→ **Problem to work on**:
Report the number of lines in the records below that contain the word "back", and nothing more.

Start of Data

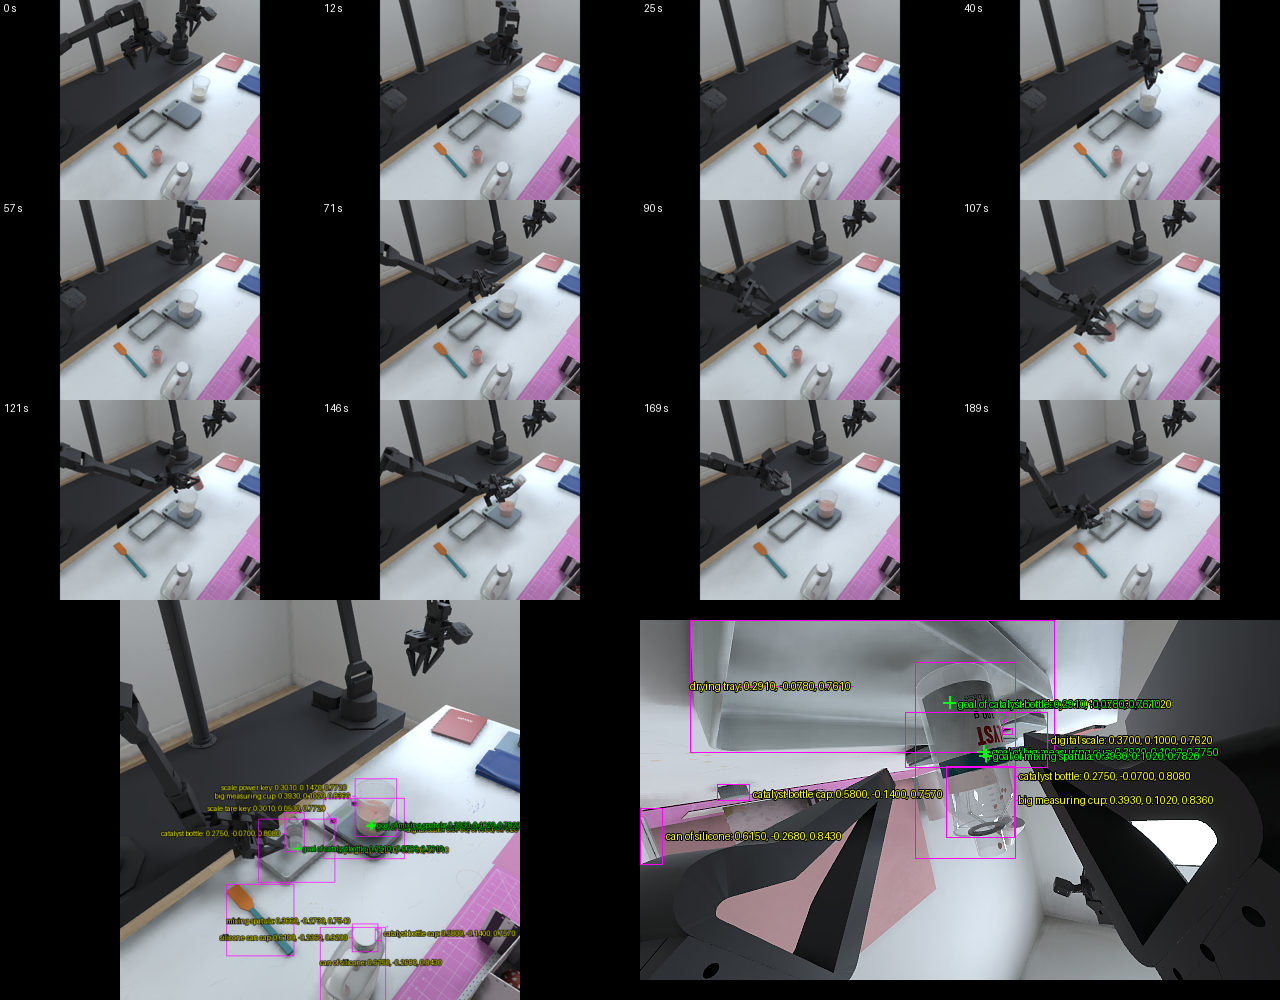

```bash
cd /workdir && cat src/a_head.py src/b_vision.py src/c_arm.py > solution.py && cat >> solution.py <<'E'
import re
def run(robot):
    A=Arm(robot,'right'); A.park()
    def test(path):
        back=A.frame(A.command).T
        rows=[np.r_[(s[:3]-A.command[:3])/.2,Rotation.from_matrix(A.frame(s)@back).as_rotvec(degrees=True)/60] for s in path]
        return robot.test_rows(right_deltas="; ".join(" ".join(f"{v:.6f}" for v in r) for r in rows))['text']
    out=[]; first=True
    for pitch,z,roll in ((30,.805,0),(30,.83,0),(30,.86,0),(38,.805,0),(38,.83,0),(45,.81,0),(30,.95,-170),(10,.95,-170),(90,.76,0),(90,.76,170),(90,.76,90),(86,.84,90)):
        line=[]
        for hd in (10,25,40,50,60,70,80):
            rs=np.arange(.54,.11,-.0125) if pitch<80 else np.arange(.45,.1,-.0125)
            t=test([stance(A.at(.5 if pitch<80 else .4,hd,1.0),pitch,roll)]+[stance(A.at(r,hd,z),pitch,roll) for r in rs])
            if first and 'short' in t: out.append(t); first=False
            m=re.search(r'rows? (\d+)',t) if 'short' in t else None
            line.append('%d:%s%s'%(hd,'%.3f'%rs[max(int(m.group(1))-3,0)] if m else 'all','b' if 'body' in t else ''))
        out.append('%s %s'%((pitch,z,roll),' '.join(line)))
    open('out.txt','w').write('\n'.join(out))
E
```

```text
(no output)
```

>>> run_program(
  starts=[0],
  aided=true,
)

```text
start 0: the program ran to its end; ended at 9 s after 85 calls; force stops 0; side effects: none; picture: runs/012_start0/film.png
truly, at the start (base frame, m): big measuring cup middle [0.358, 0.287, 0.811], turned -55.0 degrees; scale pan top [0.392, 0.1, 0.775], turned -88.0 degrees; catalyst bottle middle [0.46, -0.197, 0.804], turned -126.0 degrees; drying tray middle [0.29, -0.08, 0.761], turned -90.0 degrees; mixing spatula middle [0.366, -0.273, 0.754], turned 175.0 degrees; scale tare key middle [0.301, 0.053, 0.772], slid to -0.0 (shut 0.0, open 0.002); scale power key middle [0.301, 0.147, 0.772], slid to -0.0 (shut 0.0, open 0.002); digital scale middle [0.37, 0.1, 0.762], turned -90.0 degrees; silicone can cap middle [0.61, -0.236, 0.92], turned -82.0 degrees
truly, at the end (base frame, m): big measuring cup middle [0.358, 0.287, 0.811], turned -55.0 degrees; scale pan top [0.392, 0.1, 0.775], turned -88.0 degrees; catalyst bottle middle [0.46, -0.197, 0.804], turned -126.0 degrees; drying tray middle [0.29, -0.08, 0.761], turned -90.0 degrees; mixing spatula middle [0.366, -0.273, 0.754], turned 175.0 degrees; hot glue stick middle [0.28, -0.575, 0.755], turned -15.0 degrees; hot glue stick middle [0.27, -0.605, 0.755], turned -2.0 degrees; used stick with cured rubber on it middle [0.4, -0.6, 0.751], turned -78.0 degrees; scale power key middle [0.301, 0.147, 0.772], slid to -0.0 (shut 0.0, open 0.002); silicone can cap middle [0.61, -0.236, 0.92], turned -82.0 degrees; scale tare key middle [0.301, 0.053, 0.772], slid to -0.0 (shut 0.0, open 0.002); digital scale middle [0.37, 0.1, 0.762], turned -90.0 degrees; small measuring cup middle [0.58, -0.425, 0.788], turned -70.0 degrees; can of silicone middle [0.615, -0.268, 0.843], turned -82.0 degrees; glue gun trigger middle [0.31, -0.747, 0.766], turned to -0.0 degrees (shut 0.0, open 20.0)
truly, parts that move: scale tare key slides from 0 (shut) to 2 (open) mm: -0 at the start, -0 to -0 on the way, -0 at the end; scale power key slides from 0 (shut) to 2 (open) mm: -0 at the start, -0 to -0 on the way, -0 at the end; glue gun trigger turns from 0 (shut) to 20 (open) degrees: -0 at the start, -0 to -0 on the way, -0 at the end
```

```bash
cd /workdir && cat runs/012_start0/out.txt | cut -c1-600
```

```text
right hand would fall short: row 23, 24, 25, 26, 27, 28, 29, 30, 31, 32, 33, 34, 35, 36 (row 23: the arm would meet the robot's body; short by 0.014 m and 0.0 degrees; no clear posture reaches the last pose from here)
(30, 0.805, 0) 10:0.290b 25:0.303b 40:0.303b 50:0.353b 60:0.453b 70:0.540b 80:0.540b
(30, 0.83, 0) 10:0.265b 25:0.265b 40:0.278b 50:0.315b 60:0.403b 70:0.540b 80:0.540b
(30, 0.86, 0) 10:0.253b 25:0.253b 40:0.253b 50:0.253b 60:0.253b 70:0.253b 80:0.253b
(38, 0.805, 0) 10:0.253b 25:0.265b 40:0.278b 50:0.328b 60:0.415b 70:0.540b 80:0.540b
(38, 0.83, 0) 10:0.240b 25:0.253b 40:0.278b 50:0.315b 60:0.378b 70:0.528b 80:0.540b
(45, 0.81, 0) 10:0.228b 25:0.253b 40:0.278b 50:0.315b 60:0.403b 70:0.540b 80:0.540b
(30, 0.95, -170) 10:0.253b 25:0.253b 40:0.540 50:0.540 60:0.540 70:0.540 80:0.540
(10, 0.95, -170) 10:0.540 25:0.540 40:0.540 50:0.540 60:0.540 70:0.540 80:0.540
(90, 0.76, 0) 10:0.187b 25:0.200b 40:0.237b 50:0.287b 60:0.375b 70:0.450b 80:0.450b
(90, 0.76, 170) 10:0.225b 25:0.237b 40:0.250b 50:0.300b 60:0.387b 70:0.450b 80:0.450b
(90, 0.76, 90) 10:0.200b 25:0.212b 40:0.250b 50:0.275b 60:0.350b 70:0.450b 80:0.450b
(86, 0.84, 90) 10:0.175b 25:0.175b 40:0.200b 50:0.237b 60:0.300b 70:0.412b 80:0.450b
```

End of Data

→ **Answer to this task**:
2